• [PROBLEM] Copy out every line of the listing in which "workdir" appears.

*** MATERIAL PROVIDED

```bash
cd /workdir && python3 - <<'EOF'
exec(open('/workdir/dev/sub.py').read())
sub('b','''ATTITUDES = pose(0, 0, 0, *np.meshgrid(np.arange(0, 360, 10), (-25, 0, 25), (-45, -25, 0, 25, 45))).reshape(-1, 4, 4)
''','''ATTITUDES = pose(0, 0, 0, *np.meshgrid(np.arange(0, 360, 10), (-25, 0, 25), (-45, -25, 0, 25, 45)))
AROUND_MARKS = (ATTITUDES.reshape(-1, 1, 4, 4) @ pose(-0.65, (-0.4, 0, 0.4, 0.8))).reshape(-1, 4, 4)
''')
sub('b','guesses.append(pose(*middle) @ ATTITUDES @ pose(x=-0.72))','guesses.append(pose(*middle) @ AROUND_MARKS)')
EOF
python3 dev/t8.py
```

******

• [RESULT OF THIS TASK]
cd /workdir && python3 - <<'EOF'
exec(open('/workdir/dev/sub.py').read())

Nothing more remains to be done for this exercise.